The Sun is a shared resource system for all, a public good for society on a global scale, while the photons emitted are subtractable resource units. Access to the resource units from the solar energy budget is constrained by the conditions of the locale in terms of latitude, meteorology, topography, and local shade/reflectance coming from surrounding built structures or trees. Light is also transient, or constrained in time—having a time-dependent and limited flow of energy that is not stored as a stock. These influential temporal factors are also locally derived, or dependent upon the client’s locale. Hence irradiance from the Sun can be seen as both globally distributed and locally specific at the same time.
We can identify scenarios in which an individual’s appropriation of the Sun’s light (or the technologies applied to converting light to useful resource units) is found to be rivalrous. If one has a tall tree (which uses light for photosynthesis) that grows to significantly block a neighbor’s PV system, we create a rivalry for the solar good.

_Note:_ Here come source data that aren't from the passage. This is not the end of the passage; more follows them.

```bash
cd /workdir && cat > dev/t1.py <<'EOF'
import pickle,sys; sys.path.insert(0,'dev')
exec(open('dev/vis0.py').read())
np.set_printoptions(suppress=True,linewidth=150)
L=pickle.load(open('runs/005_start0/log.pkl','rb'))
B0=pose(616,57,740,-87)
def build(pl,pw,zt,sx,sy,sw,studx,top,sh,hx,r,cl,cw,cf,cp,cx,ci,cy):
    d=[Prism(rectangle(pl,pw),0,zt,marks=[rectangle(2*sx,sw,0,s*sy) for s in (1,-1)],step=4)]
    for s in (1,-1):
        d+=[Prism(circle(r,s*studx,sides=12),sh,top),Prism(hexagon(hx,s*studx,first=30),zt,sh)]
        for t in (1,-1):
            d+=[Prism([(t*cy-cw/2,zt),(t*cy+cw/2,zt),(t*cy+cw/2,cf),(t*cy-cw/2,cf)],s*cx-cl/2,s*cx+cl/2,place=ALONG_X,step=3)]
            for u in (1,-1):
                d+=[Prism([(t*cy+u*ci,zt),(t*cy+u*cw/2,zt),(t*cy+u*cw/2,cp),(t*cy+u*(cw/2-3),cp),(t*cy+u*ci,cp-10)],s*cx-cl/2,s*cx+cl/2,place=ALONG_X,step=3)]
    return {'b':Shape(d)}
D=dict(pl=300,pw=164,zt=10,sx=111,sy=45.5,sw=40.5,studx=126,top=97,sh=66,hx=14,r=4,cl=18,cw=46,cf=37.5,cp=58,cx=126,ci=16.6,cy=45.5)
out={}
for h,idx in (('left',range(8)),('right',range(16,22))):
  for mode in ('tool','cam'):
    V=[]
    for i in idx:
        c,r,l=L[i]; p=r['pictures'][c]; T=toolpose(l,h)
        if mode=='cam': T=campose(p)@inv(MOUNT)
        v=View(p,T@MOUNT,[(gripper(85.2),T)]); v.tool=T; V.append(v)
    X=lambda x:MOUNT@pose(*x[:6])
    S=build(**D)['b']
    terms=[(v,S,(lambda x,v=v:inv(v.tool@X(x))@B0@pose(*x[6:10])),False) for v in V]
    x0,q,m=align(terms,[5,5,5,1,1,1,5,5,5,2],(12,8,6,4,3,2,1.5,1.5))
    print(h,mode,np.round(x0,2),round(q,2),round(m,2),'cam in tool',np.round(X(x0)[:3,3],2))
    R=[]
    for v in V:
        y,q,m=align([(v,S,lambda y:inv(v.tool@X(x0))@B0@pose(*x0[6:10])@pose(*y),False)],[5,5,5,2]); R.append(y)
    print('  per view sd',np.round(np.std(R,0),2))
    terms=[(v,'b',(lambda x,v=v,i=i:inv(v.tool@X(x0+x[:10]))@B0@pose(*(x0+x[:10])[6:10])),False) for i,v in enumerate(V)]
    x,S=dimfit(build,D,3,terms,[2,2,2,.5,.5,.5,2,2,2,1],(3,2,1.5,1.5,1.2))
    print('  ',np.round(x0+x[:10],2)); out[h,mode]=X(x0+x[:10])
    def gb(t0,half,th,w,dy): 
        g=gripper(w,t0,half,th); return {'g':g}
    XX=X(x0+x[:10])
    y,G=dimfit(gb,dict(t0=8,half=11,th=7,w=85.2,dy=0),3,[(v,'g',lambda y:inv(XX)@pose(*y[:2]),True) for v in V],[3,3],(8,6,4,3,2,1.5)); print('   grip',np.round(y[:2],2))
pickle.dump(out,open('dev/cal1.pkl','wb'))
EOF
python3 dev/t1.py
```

An electronic device like a photovoltaic module purchased by an individual client could be framed as a private good (excludable and rivalrous), but it might also be purchased and managed by a community to be shared at a library, office space, or multi-family structure. Under such a condition, the electronics could be considered a common pool resource.
The power grid is another resource system that behaves as a gradation between a public and a common pool resource, connecting the pools of building and PV systems together within the solar ecosystem. Much like a bridge or roadway, the power grid is congestible, in that added appropriators will drive the resource units from a low to high rivalry (a crowded bridge or a congested grid) tending from a public to a common good [9].
As seen in Table 5 the electricity grid in the USA has shared ownership models [10]. However, while the resource system of the grid may be an admixture of private and public goods, the resource units (electrons, or power) are subtractable, and thus the appropriated power can be either a common or a private good. For example, the independent power that one family produces on an off-grid PV home is effectively a private microgrid (power as private goods). The power produced by grid-tied PV for a local building (or solar garden) is non-excludable and subtractable, hence a common good.
Table 5. Ownership Breakdown for the USA Electricity Grid, in percent breakdown for generation and transmission [10].
Table 5. Ownership Breakdown for the USA Electricity Grid, in percent breakdown for generation and transmission [10].
Owner GroupGeneration (%)Transmission (%)
Investor-owned utilities5080
Public-owned utilities2520
Independent power producers250
Common goods and services can be very interesting within the context of society and sustainability. The organization, allocation, and management or governance of a commons can be tied to two concepts: the resource system (a system with stocks) and the resource units that flow from the system. Resource systems can have multiple kinds of stocks, called stock variables, from which a maximum quantity of a flow variable may be collected without harming the particular stock or the resource system as a whole [5]. The broader issues of excludability in the solar field have been addressed in the past through the legal precedent of solar access and solar rights [11,12].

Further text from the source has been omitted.